3. Négliger l'étude structurelle. Tous les immeubles ne peuvent pas être surélevés. Capacité portante des fondations, dimensionnement des murs porteurs, normes parasismiques : les immeubles haussmanniens parisiens se prêtent généralement bien, les immeubles béton années 60-70 posent davantage de difficultés.
4. Faire confiance au promoteur sur la solidité financière. Une surélévation où le promoteur abandonne en cours de chantier laisse les copropriétaires avec un immeuble inachevé. Vérifier la garantie financière d'achèvement (GFA), la solidité du promoteur, ses opérations passées.
5. Sous-estimer la durée totale. Du sourcing à la livraison : 24-48 mois en moyenne. Une opération mal calibrée temporellement génère des frais financiers (intérêts intercalaires) qui rognent la marge promoteur, parfois jusqu'à compromettre la rénovation copro promise.
FAQ pratique
Q : Quelle majorité est requise en AG pour voter une surélévation ? Depuis la loi ELAN 2018, majorité simple de l'article 25 pour le vote du principe, à condition que le PLU autorise. Avant ELAN, il fallait l'unanimité, ce qui rendait presque toutes les opérations impossibles.
Q : Un copropriétaire peut-il bloquer l'opération ? Plus facilement avant ELAN. Désormais, un seul opposant ne bloque plus le vote, mais peut attaquer la délibération devant le tribunal s'il prouve un préjudice spécifique (article 26-1 de la loi du 10 juillet 1965).
Q : Quel est le délai moyen d'une opération à Paris ? Sourcing 6-12 mois (analyse PLU, structure, opposition copro). Vote AG 3-6 mois (avec recours éventuels). Permis de construire 6-12 mois (instruction, recours). Construction 12-18 mois. Total typique : 30-36 mois.
Q : Les copropriétaires reçoivent-ils du cash ou seulement la rénovation ? Selon les accords. Schéma classique : le promoteur finance toute la rénovation copro et conserve la marge sur les nouveaux lots. Schéma alternatif : rénovation + complément cash partagé entre copropriétaires.
Q : Une surélévation est-elle compatible avec le ZAN ? Oui, parfaitement. La surélévation crée des mètres carrés sans artificialiser de foncier nouveau. C'est précisément l'une des stratégies privilégiées par le ZAN pour densifier l'existant. Voir ZAN et promotion neuve.
À retenir
1. La surélévation crée des mètres carrés en exploitant le potentiel constructif PLU sans acquisition de foncier nouveau. C'est l'une des stratégies les plus alignées avec le ZAN. 2. Loi ELAN 2018 a abaissé la majorité requise à l'article 25 (majorité simple), rendant les opérations possibles en pratique.
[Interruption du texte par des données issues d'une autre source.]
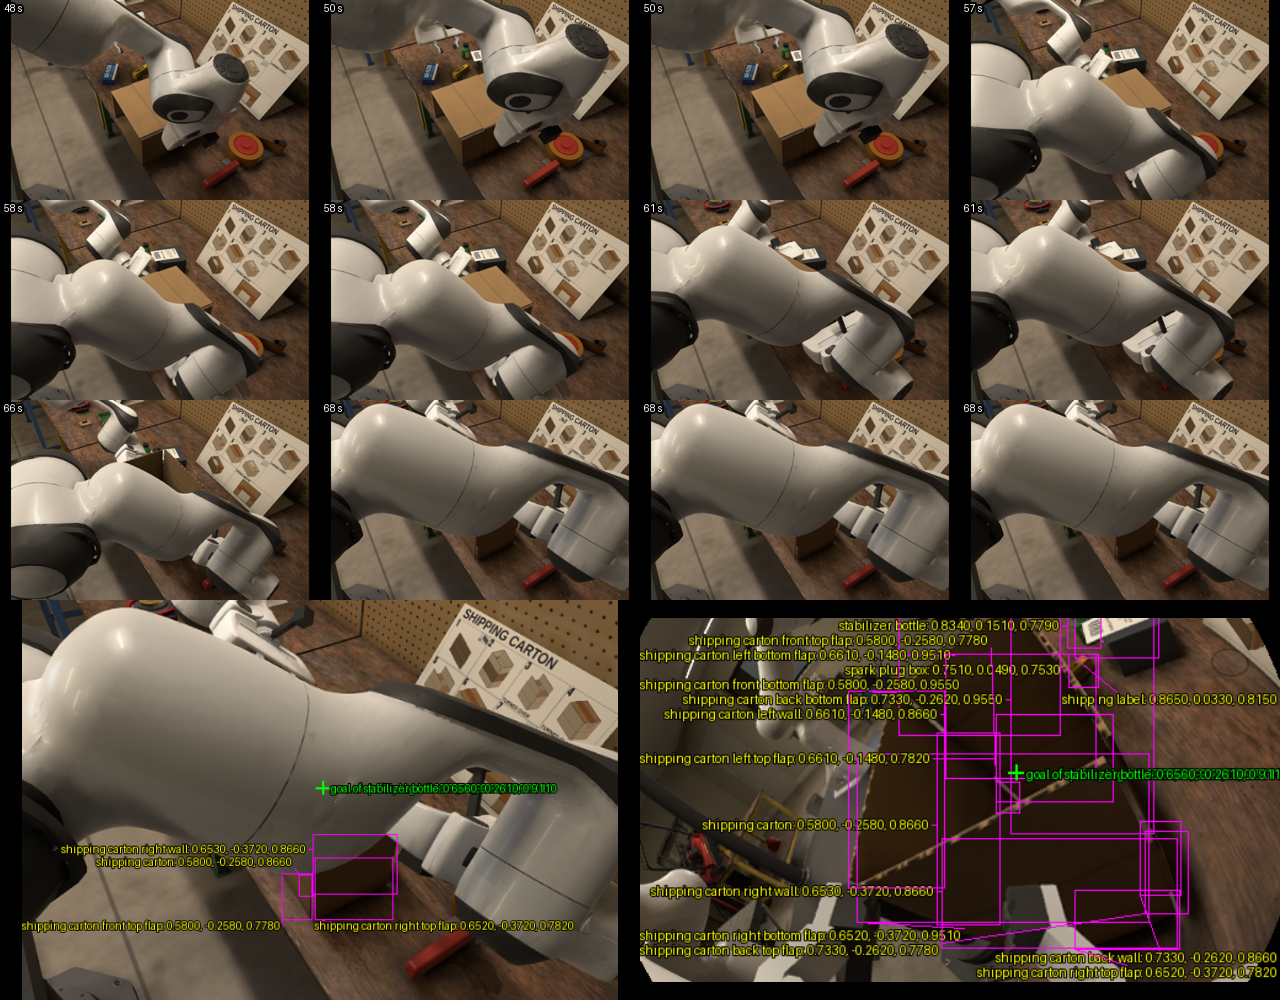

3. Modèle économique classique : promoteur finance la rénovation complète de la copropriété (toiture, façade, ascenseur, parties communes) en échange du droit à surélever et vendre 1-3 lots neufs en attique. 4. Les copropriétaires existants voient leurs lots se revaloriser de 10-20 % post-opération, sans appel de fonds. 5. Risques principaux : blocage juridique (recours d'un opposant), difficulté technique (structure inadaptée), défaillance promoteur. Vérifier solidité, garantie financière d'achèvement, calendrier réaliste.